The old man leaned back in his chair. He seemed to consider his breakfast companions. “But Paul here, I have some qualms about. You see, I knew his father. So I am somewhat conflicted. I’m not a bad man—not really. I’m just efficient, and sometimes it looks like the same thing.”
“Sometimes it is the same thing,” Lilli said.
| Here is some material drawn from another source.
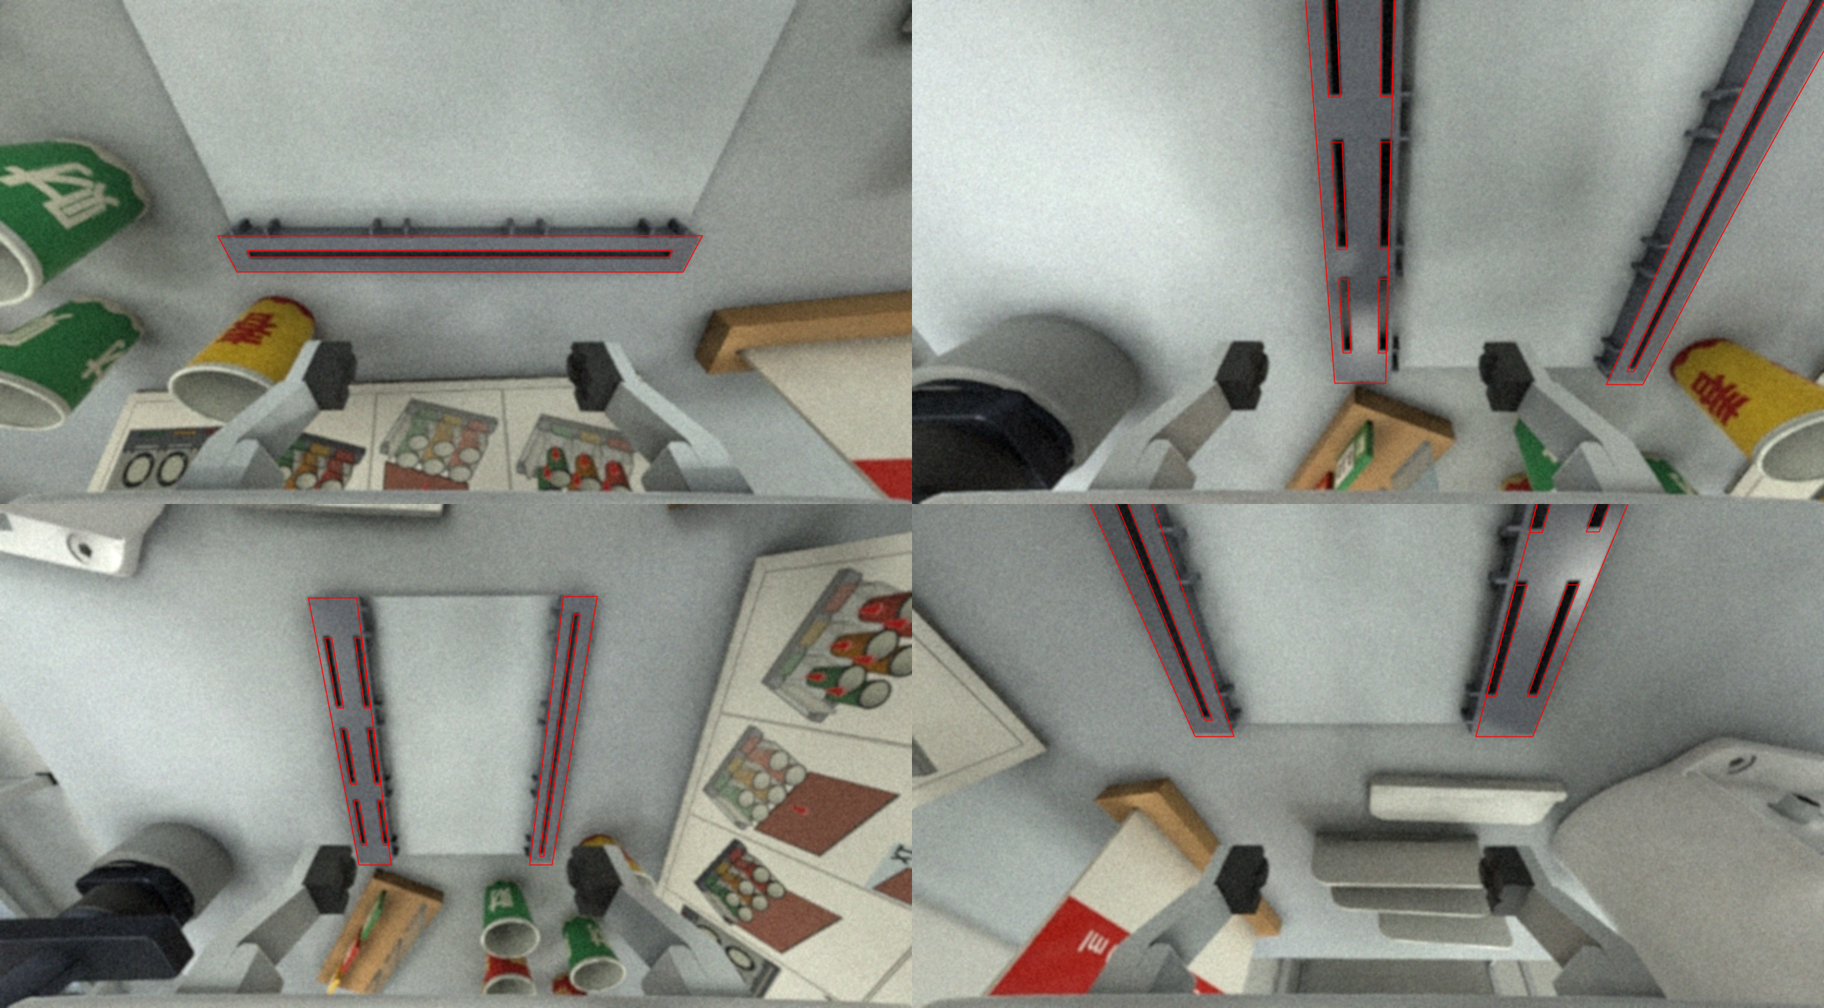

“I’ve a story for you. A hundred years ago in Australia, there was a man of Dutch descent, demented and deranged by all accounts, who took for a wife a young aboriginal woman. They lived out in the bush somewhere, a hermetic existence, rarely in contact with civilization. And during the course of their marriage they had several half-caste daughters—if I can make use of the term commonly used there at the time—who they raised in the bush. And the daughters grew, and it came to pass that the mother died. The father took his own daughter as his wife, in violation of nature, and she, in turn, bore him several children, who were themselves only a quarter aboriginal. Such unnatural pairings have happened from time to time, no doubt, throughout history. But what makes this case so remarkable is that this next generation, too, produced a child who grew to marry that same man, who was in his sixties by this time, and she, too, produced several children in what can only be described as the most intensive form of human line breeding ever documented by science. When this small clan was discovered in the bush, they numbered more than a dozen, some of them lame, some of them touched, and it was the strange brightening of each successive generation that first got the investigator’s attention. He found it odd that the youngest child—a poor mentally handicapped boy—looked nearly white, while each older generation seemed darker and darker.”
“Do you have a point?”
“The point, my dear, is that any privileging of humanity above other forms of life would be a fallacy. It’s a waste of time to assign external causes to internal drives. We fight because it is in us to do so. That’s also, incidentally, why we fuck. One doesn’t need an excuse to do so, but instead must be given a reason not to do so.”
“You make us sound like animals.”
“We are precisely animals. No different from cows or pigs or wolves. I have been looking for what makes us different, and I cannot find it. You are the monkey woman, no?” There was sudden rage in the old man’s face now. An unexplained anger.
“What do—”
“Primatology, this was not your specialty? You graduated with a degree in primatology, a three-point-seven grade point average, attended a graduate program at Washington University. This is you, correct?”
“Yes.”
“What makes us different from apes?”
“There are numerous things.”
“But what, specifically, makes us different?”
“Genetically there are a lot—”
“Ninety-seven percent identical, yes,” the old man snapped. “We’ve all heard that figure, but where are those differences?”
“They’re spread over the entire—”
The old man slammed his hand down on the table. The silverware jumped.
“Humans have twenty-three pairs of chromosomes. Chimps, twenty-four. This is the obvious difference, easily visible on a simple karyotype. A basic difference in chromosome structure.”